What is the one thing that Maitrum sorely, desperately lacks? What is the one thing that is severely rationed, and yet never quite enough? What is the one thing that would specifically need a stupendously power-draining, climate-controlled environment to ensure not a single drop goes to waste?

Isabelle's arm reaches out just as the large asteroid comes to a standstill. Her fingers brush against a large spike.
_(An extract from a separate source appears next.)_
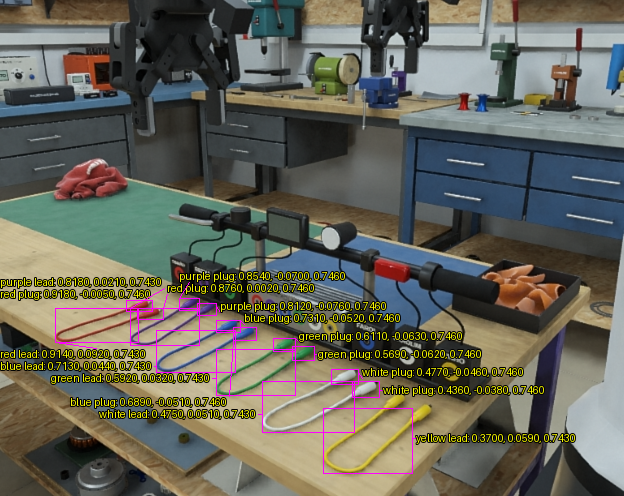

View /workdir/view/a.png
As though the ice too had thrust out to meet her halfway.

A handshake from across the stars.


Ice Ore Processing

The ore extraction is little more than an elaborate claw game, but played in pairs.

One operator controls the huge manipulator arms - which, on closer inspection look rather a lot like the birds' claws. Joysticks on the console direct the claws to clamp onto a section of the asteroid, applying pressure where necessary to maintain a strong, unyielding grip.

Meanwhile, the other operator takes up the specialized laser, and joysticks a hot, searing path around the manipulator's grip, slicing off a portion of the ice. The arms, still holding onto the chunk of ice, will then swivel a hundred and eighty degrees, reach across the walkway sector and into the alcoves to drop it onto the moving conveyor belts.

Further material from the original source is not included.